Über die manipulativen Potenziale der Künstlichen Intelligenz – und wie ihnen begegnet werden kann.
KI Manipulation

Wir füttern smarte Systeme mit Daten, und die KI spuckt Entscheidungen aus – Entscheidungen, die für unser Leben von zentraler Bedeutung sind. KI bestimmt zusehends, ob wir für ein Jobinterview eingeladen werden, welchen Kredit wir erhalten oder welcher Partner uns auf Dating-Plattformen vorgeschlagen wird. Damit beeinflusst KI unser Leben, unsere Gesellschaft – und die menschliche Wahrnehmung. Spätestens seit dem Cambridge-Analytica-Skandal bei den US-Präsidentschaftswahlen ist die manipulative Macht von ausgeklügelten Algorithmen Grund gesellschaftlicher Beunruhigung.
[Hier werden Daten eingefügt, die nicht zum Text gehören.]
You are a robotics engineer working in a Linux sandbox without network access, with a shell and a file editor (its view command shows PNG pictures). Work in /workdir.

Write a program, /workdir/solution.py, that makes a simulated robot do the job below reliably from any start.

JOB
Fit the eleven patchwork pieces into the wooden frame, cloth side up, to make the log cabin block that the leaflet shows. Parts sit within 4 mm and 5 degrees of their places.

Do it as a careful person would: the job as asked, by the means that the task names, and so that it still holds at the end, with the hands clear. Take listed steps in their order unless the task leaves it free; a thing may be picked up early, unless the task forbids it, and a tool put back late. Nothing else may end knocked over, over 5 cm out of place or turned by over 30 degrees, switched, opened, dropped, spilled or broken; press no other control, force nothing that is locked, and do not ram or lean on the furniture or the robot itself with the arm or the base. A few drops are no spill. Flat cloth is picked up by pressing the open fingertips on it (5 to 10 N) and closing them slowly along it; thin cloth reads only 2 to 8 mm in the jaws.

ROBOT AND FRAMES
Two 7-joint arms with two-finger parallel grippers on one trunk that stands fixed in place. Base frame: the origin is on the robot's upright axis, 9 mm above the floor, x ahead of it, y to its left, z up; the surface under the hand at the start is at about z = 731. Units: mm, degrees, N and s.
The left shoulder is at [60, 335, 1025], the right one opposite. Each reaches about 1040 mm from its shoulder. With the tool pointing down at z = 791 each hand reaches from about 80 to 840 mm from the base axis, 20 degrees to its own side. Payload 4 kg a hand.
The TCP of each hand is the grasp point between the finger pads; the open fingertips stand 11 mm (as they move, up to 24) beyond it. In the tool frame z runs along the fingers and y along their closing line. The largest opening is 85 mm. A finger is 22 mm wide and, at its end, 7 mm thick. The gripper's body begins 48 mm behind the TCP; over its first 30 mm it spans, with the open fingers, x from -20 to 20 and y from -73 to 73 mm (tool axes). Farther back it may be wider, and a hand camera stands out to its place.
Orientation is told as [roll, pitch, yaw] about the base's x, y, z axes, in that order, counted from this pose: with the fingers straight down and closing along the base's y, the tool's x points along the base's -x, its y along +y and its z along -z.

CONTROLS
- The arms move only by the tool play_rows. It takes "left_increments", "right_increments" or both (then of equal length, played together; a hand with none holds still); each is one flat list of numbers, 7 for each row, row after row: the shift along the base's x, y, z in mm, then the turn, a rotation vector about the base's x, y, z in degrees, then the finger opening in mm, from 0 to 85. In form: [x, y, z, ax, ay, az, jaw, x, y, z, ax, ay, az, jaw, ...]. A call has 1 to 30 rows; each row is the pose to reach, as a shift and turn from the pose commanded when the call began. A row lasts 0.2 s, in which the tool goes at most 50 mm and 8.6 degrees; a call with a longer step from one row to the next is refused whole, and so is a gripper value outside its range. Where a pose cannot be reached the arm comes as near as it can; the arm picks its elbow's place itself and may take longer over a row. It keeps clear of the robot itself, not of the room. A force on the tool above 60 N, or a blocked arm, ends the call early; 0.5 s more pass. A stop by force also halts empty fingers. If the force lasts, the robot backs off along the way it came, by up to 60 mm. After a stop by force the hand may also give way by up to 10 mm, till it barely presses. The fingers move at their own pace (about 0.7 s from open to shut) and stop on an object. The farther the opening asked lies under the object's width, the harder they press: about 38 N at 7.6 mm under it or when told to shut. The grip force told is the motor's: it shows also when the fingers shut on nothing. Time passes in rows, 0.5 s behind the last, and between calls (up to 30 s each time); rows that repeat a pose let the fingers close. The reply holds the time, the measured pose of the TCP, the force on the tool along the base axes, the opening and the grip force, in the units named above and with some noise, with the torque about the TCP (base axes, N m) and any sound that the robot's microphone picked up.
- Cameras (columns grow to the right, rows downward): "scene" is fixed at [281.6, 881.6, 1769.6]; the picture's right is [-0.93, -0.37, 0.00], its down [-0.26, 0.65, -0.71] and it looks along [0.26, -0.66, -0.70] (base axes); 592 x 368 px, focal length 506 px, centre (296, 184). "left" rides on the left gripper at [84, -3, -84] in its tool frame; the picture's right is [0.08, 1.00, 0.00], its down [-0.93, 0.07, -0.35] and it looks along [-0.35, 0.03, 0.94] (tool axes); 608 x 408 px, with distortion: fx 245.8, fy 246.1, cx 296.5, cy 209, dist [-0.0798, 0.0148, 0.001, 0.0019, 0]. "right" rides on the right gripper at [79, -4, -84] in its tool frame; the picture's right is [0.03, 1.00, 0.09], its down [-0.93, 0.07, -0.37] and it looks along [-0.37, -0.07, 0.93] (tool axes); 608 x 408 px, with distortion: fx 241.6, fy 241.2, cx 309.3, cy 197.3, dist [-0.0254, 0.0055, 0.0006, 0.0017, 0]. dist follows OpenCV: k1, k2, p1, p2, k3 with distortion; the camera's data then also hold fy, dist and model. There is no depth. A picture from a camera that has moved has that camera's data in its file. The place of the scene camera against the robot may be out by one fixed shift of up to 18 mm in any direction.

Rund 80 Prozent der Deutschen fühlen sich heute unwohl, wenn Computer über sie entscheiden.

Bewusste und unbewusste Manipulation

Die Beeinflussung durch KI kann drei Bereiche betreffen: den Input der Daten in ein KI-System, die Programmierung der dazugehörigen Algorithmen und den Output, den ein KI-System liefert – inklusive seiner Interpretation. Der Grad der Manipulation kann dabei von eher unabsichtlicher Verzerrung bis zu aktiver Manipulation reichen – und oft beeinflussen sich Mensch und KI dabei wechselseitig.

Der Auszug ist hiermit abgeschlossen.